Submitted to: Avian Diseases
Publication Type: Peer Reviewed Journal
Publication Acceptance Date: 1/15/1999
Publication Date: N/A
Citation: Interpretive Summary: Infection with a new subgroup of avian leukosis virus (ALV) termed ALV-J, previously not identified in flocks in the U.S., was diagnosed in several broiler and broiler breeder flocks experiencing a cancer-like disease known as myeloid leukosis. Using biological as well as molecular assays, we have isolated and identified several strains of ALV-J from samples submitted from affected flocks. Virological and serological surveys suggested that infection with ALV-J is widespread in affected meat-type chickens.
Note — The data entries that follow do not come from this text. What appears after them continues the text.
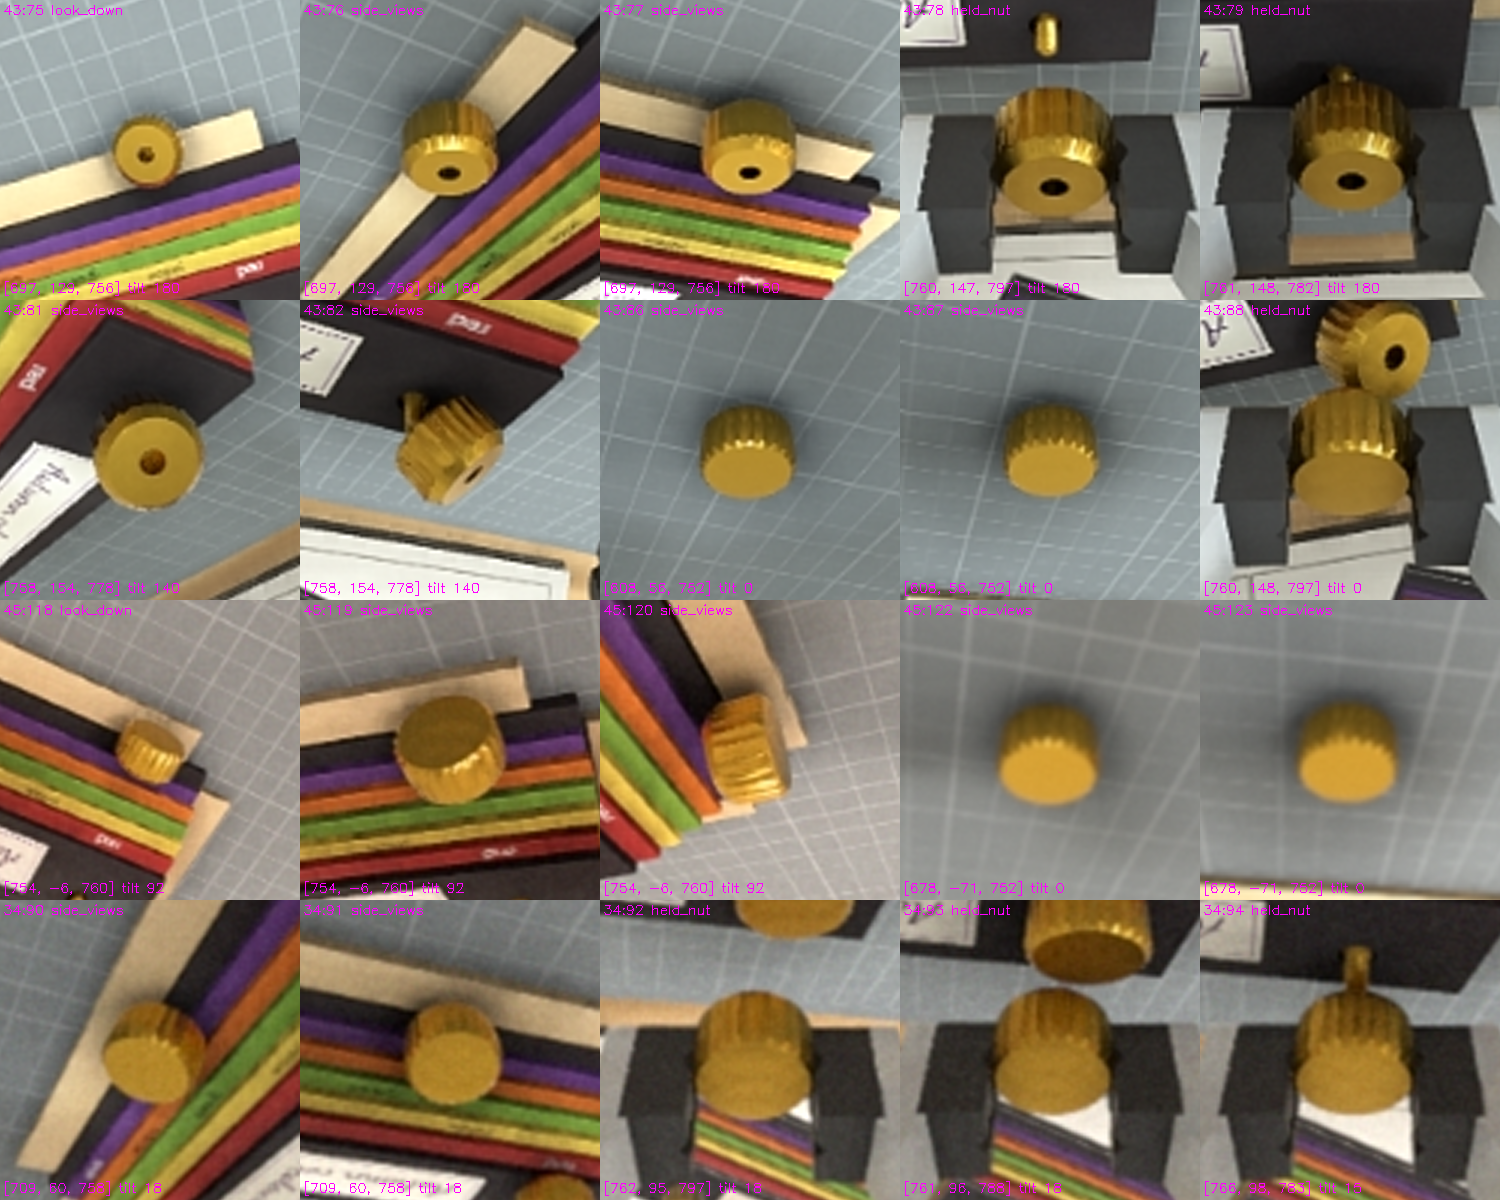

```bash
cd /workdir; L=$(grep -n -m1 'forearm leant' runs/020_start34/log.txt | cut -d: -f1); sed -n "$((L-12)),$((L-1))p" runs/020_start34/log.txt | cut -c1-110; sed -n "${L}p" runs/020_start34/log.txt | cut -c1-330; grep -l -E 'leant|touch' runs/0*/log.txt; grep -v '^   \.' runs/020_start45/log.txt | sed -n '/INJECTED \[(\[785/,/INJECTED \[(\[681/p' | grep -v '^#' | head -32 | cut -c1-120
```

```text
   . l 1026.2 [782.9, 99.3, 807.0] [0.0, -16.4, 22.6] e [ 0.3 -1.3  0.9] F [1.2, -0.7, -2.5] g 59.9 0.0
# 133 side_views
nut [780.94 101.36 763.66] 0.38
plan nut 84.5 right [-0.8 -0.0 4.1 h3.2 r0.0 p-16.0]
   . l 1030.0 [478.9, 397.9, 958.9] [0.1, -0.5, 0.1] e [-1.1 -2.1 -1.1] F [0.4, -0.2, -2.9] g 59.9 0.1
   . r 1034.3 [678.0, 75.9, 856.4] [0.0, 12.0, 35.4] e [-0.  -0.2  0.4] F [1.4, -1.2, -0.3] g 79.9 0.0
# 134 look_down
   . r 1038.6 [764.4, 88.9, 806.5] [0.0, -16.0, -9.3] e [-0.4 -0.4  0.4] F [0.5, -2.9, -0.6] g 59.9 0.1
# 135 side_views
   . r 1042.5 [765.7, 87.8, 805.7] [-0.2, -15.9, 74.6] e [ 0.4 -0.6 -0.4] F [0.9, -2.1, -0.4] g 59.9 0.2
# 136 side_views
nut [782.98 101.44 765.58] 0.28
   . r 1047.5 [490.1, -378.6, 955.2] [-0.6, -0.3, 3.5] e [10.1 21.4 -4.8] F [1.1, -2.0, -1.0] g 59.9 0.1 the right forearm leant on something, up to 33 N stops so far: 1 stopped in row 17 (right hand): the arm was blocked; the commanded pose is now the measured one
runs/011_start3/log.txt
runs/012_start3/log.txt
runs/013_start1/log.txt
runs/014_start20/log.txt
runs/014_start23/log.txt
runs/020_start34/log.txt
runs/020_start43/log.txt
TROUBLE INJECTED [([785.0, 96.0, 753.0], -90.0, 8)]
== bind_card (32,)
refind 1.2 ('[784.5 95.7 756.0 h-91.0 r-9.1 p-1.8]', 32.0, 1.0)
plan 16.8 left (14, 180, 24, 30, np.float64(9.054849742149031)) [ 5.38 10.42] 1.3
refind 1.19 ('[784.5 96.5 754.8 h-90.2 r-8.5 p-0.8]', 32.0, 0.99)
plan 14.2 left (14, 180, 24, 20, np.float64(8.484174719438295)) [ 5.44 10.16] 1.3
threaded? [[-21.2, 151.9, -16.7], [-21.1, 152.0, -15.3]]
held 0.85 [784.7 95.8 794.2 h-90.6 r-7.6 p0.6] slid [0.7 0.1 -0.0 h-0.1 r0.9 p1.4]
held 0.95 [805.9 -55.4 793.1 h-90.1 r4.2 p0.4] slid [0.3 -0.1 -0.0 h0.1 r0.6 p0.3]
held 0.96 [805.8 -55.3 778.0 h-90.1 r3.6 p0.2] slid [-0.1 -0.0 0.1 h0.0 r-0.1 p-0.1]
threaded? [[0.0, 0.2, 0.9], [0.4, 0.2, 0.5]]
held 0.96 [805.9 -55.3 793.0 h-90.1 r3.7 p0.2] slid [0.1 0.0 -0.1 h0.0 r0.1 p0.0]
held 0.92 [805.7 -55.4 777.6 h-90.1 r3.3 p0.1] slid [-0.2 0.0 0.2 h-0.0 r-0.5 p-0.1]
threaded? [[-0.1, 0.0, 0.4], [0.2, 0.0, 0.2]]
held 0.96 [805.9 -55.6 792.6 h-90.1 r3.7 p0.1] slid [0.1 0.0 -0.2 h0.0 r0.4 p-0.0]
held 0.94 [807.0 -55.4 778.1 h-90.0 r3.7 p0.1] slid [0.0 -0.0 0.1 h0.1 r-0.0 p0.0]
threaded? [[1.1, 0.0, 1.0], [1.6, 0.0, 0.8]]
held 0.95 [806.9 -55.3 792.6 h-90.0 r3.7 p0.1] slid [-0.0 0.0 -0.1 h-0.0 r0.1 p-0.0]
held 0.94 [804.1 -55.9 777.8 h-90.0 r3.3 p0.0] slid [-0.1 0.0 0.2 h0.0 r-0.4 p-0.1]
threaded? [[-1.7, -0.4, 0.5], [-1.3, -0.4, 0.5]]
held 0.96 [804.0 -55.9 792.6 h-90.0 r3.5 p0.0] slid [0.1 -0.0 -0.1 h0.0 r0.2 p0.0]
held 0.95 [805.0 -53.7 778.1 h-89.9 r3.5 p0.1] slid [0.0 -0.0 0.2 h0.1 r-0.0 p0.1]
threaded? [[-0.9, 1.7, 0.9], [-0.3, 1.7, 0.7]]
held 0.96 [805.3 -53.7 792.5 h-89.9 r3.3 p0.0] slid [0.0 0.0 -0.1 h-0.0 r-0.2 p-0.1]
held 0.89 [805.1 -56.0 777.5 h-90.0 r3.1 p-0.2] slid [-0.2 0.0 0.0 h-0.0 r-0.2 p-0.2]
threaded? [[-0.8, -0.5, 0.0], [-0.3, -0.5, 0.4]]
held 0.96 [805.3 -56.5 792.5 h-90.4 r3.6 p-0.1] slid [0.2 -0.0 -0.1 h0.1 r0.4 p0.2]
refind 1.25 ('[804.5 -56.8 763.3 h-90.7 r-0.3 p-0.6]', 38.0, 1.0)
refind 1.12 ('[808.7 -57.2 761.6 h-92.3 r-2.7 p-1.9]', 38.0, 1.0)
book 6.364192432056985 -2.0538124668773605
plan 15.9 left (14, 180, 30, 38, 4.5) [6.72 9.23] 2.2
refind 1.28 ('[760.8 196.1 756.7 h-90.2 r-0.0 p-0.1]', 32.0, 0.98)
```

Further, transmission experiments revealed that unlike other strains of ALV, contact transmission of ALV-J is highly efficient and therefore may interfere with current efforts to control this virus infection by eradication. Preliminary characterization studies have suggested that the U.S. isolates of ALV-J are related, but not identical to the strain originally isolated in 1991 from flocks in the United Kingdom. In order to develop more effective strategies for diagnosis and control of ALV-J, biological and molecular variations among strains of ALV-J are being studied.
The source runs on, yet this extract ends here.